Okay, this is going to sound weird, but Della is my first problem with the game. If Stan meets the maker, I'm sorry but I just cannot go after Della. When it comes to the brotherhood in the military, its hands off with the spouses. I know its a game but its crossing a line.
No worries Runner. "If" there is a line to be crossed, you will have choice rather to cross it or not. Everyone needs to follow their own moral compass as they see fit and fuck what anyone else thinks about it.
As to if it is hands off spouses or not; In both cases, it is up to the people involved. I know of cases when a member of a club is locked down, his brothers would take care of his Ol'lady (financially, and otherwise
). It should
never happen without the brother's permission though. Doing so could get you killed, the fuck beaten out of you, or kicked out of the club. (Most likely all three in the case of some of the clubs...) Is that situation out of the norm? Absolutely. They are called 1%'ers for a reason.
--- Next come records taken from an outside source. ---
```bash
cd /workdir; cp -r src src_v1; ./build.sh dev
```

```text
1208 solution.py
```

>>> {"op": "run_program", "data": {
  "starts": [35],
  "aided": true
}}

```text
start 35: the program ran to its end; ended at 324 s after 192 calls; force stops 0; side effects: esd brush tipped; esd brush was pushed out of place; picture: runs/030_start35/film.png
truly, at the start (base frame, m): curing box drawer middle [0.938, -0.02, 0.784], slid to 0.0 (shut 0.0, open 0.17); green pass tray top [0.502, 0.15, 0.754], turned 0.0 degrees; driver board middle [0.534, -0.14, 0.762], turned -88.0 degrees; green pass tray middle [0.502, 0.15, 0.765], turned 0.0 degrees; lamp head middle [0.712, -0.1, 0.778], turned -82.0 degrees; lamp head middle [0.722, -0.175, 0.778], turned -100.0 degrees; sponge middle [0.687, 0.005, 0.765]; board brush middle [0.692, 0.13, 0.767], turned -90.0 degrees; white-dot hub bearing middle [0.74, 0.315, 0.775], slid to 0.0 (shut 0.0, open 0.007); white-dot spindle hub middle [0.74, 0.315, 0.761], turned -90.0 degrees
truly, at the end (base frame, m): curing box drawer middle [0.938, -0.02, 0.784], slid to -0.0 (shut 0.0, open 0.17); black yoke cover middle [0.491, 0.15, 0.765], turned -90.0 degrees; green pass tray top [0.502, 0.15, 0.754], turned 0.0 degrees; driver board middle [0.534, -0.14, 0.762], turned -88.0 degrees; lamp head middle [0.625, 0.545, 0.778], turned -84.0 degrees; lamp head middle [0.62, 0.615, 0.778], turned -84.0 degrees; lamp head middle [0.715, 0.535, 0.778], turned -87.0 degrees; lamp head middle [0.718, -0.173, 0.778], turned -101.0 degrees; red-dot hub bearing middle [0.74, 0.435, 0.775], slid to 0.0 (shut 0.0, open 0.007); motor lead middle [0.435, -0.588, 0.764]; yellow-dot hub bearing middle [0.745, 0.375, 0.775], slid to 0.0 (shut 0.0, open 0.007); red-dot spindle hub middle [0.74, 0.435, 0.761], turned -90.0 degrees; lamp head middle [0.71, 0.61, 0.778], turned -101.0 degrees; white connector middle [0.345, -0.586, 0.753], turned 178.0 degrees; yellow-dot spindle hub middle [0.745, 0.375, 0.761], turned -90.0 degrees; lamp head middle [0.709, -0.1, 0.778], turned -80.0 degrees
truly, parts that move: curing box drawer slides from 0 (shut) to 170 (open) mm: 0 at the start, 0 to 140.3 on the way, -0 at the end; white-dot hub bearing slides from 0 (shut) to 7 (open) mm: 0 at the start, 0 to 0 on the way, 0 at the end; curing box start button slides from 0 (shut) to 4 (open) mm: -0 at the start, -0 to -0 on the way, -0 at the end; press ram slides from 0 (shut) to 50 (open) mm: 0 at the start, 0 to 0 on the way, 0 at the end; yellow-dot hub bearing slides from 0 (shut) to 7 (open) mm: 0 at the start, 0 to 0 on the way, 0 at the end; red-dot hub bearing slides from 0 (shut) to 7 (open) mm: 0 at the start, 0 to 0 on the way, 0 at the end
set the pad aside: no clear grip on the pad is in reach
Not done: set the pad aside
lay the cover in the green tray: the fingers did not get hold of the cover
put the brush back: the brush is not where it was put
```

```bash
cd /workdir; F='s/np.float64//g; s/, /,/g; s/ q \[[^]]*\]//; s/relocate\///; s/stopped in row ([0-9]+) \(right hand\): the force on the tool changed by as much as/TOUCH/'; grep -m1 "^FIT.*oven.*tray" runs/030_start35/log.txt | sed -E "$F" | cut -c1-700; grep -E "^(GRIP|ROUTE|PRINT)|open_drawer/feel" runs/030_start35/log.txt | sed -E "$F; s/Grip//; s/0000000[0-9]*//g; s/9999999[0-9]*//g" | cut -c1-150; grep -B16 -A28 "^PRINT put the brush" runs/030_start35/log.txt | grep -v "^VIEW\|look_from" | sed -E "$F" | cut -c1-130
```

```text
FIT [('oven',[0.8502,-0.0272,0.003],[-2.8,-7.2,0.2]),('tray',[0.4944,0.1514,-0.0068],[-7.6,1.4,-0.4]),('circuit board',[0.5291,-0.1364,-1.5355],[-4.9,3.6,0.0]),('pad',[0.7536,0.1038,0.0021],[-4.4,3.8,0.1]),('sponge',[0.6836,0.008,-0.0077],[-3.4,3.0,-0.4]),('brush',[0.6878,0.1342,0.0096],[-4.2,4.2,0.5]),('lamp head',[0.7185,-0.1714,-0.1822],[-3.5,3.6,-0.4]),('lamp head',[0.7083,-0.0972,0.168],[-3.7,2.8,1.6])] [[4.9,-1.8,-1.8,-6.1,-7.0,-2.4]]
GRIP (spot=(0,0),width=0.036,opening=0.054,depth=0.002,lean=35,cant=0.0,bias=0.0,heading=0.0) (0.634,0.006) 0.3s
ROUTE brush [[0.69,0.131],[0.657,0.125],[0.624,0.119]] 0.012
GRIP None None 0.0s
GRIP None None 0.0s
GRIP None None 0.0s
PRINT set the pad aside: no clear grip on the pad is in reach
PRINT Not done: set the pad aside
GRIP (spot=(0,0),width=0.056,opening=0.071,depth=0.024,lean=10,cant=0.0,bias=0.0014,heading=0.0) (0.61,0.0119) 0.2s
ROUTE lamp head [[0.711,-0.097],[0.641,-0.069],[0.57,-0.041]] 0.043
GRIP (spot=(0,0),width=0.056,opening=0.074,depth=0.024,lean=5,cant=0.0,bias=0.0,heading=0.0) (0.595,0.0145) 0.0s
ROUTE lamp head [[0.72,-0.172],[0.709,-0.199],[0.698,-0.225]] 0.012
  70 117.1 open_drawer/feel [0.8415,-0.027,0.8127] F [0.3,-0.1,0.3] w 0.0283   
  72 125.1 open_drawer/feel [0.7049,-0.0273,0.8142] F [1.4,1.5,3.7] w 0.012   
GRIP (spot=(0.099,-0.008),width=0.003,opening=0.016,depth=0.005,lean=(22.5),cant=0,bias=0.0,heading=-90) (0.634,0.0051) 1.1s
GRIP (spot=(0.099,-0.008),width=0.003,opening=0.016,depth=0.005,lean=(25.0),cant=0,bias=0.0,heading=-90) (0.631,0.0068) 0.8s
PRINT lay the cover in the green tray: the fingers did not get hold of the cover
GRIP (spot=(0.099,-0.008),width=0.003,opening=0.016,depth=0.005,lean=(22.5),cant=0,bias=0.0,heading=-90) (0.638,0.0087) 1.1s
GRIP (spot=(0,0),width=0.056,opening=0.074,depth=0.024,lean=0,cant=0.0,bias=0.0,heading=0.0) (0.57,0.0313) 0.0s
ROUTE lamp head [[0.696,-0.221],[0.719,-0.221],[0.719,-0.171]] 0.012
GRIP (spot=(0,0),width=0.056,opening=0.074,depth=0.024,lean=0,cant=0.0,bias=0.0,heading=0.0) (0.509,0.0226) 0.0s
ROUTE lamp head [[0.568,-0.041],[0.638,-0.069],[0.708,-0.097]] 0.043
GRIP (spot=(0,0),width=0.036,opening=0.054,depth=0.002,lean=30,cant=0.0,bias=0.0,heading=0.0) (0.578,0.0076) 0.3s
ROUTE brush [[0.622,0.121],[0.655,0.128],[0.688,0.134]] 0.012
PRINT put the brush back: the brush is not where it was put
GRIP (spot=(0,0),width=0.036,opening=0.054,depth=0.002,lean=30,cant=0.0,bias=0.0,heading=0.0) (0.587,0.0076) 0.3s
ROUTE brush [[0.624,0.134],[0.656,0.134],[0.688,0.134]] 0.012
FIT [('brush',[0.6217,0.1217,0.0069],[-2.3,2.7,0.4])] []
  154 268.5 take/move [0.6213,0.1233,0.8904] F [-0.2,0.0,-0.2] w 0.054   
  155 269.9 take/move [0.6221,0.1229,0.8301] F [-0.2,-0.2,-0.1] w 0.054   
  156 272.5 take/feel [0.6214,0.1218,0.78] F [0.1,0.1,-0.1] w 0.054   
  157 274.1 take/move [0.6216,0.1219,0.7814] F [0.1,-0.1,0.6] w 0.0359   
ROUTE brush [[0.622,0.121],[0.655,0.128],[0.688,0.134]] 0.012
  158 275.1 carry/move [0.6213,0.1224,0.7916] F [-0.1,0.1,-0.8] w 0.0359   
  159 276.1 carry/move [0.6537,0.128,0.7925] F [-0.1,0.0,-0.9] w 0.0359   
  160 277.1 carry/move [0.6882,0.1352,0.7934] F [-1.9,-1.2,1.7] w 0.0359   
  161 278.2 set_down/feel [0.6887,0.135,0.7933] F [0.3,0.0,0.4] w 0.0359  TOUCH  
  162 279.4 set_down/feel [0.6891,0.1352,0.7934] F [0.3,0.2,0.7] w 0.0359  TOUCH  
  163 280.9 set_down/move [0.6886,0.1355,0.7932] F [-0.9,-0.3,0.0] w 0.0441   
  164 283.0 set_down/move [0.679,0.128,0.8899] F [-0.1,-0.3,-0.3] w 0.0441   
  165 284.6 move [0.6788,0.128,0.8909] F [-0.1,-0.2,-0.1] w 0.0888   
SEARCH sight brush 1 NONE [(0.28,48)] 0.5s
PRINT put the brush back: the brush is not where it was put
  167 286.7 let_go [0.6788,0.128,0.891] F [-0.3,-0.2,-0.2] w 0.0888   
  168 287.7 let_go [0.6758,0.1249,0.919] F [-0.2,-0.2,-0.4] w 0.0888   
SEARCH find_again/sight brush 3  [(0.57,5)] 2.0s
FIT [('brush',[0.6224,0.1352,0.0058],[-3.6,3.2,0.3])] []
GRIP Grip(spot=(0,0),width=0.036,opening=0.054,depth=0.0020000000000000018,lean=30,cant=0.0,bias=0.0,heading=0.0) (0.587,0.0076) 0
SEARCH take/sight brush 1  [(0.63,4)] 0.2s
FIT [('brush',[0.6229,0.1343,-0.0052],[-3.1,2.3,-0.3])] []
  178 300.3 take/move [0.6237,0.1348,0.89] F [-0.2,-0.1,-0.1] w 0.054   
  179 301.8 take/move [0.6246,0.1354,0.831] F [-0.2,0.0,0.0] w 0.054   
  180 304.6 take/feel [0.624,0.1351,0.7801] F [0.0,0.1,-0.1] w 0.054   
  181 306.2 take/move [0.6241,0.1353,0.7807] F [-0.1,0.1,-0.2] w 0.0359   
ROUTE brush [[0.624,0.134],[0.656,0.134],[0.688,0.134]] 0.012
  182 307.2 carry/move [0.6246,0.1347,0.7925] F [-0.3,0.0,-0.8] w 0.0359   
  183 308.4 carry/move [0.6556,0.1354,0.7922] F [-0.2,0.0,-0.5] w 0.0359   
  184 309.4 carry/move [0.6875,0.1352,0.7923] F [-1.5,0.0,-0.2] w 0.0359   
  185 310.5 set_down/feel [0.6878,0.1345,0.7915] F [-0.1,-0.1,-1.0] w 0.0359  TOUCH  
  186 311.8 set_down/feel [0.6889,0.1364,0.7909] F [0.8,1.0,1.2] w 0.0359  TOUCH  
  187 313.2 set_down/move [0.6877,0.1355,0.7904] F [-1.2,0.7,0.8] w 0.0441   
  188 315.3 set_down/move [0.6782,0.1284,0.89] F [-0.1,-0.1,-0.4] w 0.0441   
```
With the military; It is not unheard of for a guy rotating back stateside to have a conjugal visit with one of his buddy's wife or girlfriend. If they are all consenting adults and in agreement, no harm, no foul in my book. It is a shitty dick move if it is done behind their buddy's back...
On dead spouses; Not to get too personal, but my mother dated and then lived with one of my father's closest buddies after he died. My dad and his buddy had fought, drank and had been through some really bad shit together. My mom grieved for several years after my dad passed. I was glad to see her get on with her life with someone that loved my dad as much as she did. He never tried to be my dad, but instead told me things I didn't know about my dad. I loved hearing stories of about the shit they had been through together that dad never got to tell me. The situation was never weird to me, but I'm extremely open minded.
I know some would be repulsed (cringy in the current vernacular, but using that word makes me cringe...
) by any of the above events to happen. You don't have to accept the mindset or condone the behavior, but I assure you it does happen. We are talking about people with extremely close relationships dealing with extreme situations.
I hope I didn't come off too preachy. My intent was to inform, not preach.